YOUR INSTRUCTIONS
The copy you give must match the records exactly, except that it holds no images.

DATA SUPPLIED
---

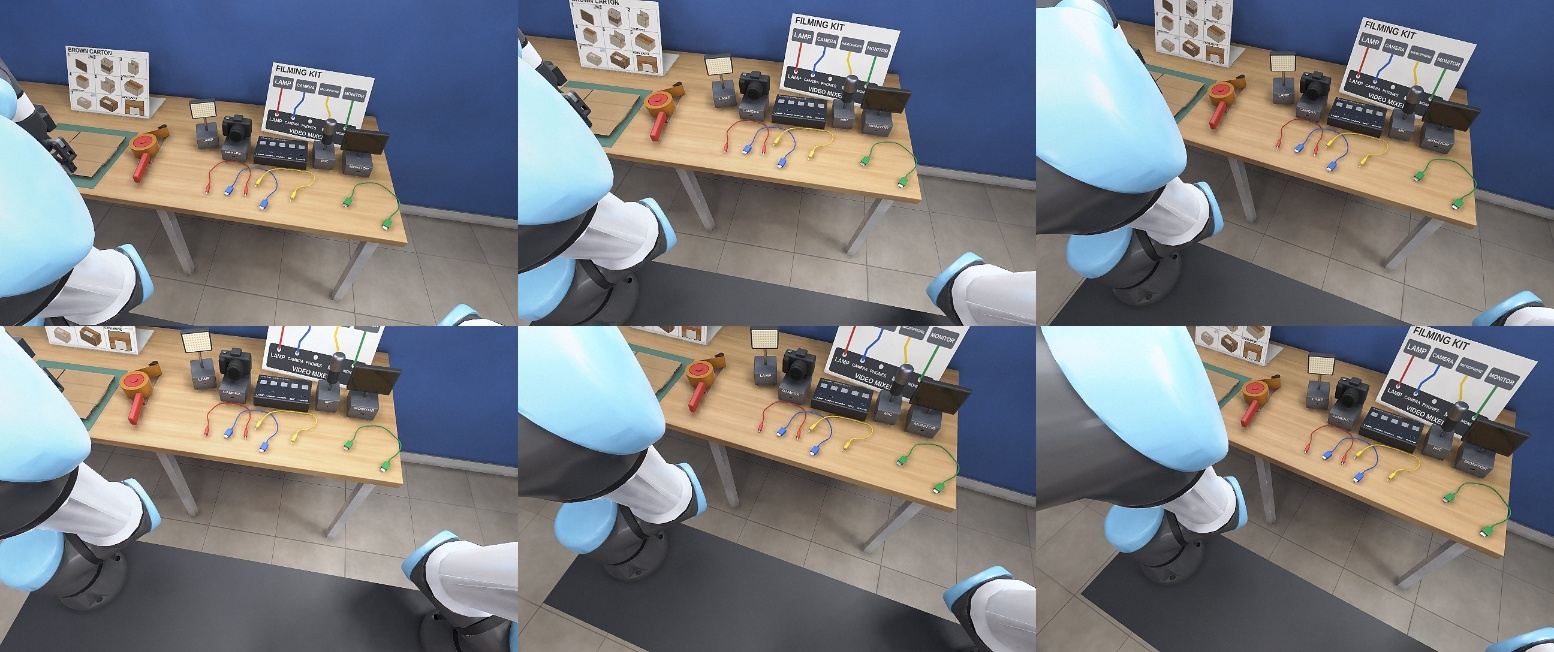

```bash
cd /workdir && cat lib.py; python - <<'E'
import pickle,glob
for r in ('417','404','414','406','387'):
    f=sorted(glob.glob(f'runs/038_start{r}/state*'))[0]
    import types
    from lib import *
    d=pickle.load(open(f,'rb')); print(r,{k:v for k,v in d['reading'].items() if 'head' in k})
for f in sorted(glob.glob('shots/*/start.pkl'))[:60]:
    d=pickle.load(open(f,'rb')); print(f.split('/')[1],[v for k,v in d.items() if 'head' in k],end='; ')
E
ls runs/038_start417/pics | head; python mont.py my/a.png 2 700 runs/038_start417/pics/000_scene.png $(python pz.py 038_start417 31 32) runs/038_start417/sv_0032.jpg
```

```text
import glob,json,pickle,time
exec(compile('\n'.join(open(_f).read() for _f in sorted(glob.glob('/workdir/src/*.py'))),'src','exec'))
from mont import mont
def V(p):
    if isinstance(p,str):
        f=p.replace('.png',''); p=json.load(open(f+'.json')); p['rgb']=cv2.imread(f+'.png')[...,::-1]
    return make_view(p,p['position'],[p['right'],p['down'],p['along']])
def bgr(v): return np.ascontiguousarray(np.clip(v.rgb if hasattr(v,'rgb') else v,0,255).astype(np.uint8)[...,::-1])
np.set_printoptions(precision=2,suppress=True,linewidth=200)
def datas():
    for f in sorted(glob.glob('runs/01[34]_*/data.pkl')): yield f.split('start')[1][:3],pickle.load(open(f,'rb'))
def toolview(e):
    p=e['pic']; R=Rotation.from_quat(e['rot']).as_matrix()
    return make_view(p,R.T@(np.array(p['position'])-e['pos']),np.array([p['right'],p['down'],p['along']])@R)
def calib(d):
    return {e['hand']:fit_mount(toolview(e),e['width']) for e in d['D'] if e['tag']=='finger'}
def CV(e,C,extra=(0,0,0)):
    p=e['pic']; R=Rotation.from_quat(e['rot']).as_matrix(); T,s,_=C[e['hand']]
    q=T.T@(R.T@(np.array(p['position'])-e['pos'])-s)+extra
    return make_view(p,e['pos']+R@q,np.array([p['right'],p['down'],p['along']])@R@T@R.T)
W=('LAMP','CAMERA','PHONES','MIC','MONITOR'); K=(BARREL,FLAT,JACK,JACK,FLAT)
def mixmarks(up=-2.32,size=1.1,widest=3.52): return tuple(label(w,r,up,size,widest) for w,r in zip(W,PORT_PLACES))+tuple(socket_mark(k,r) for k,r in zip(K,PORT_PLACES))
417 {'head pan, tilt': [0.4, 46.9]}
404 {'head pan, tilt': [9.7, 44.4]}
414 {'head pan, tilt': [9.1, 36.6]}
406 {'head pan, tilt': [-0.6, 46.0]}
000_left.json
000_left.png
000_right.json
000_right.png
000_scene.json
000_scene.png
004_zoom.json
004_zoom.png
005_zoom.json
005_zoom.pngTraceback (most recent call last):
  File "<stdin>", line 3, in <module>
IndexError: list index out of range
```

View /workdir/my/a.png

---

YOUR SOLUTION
```bash
cd /workdir && cat lib.py; python - <<'E'
import pickle,glob
for r in ('417','404','414','406','387'):
    f=sorted(glob.glob(f'runs/038_start{r}/state*'))[0]
    import types
    from lib import *
    d=pickle.load(open(f,'rb')); print(r,{k:v for k,v in d['reading'].items() if 'head' in k})
for f in sorted(glob.glob('shots/*/start.pkl'))[:60]:
    d=pickle.load(open(f,'rb')); print(f.split('/')[1],[v for k,v in d.items() if 'head' in k],end='; ')
E
ls runs/038_start417/pics | head; python mont.py my/a.png 2 700 runs/038_start417/pics/000_scene.png $(python pz.py 038_start417 31 32) runs/038_start417/sv_0032.jpg
```

```text
import glob,json,pickle,time
exec(compile('\n'.join(open(_f).read() for _f in sorted(glob.glob('/workdir/src/*.py'))),'src','exec'))
from mont import mont
def V(p):
    if isinstance(p,str):
        f=p.replace('.png',''); p=json.load(open(f+'.json')); p['rgb']=cv2.imread(f+'.png')[...,::-1]
    return make_view(p,p['position'],[p['right'],p['down'],p['along']])
def bgr(v): return np.ascontiguousarray(np.clip(v.rgb if hasattr(v,'rgb') else v,0,255).astype(np.uint8)[...,::-1])
np.set_printoptions(precision=2,suppress=True,linewidth=200)
def datas():
    for f in sorted(glob.glob('runs/01[34]_*/data.pkl')): yield f.split('start')[1][:3],pickle.load(open(f,'rb'))
def toolview(e):
    p=e['pic']; R=Rotation.from_quat(e['rot']).as_matrix()
    return make_view(p,R.T@(np.array(p['position'])-e['pos']),np.array([p['right'],p['down'],p['along']])@R)
def calib(d):
    return {e['hand']:fit_mount(toolview(e),e['width']) for e in d['D'] if e['tag']=='finger'}
def CV(e,C,extra=(0,0,0)):
    p=e['pic']; R=Rotation.from_quat(e['rot']).as_matrix(); T,s,_=C[e['hand']]
    q=T.T@(R.T@(np.array(p['position'])-e['pos'])-s)+extra
    return make_view(p,e['pos']+R@q,np.array([p['right'],p['down'],p['along']])@R@T@R.T)
W=('LAMP','CAMERA','PHONES','MIC','MONITOR'); K=(BARREL,FLAT,JACK,JACK,FLAT)
def mixmarks(up=-2.32,size=1.1,widest=3.52): return tuple(label(w,r,up,size,widest) for w,r in zip(W,PORT_PLACES))+tuple(socket_mark(k,r) for k,r in zip(K,PORT_PLACES))
417 {'head pan, tilt': [0.4, 46.9]}
404 {'head pan, tilt': [9.7, 44.4]}
414 {'head pan, tilt': [9.1, 36.6]}
406 {'head pan, tilt': [-0.6, 46.0]}
000_left.json
000_left.png
000_right.json
000_right.png
000_scene.json
000_scene.png
004_zoom.json
004_zoom.png
005_zoom.json
005_zoom.pngTraceback (most recent call last):
  File "<stdin>", line 3, in <module>
IndexError: list index out of range
```

View /workdir/my/a.png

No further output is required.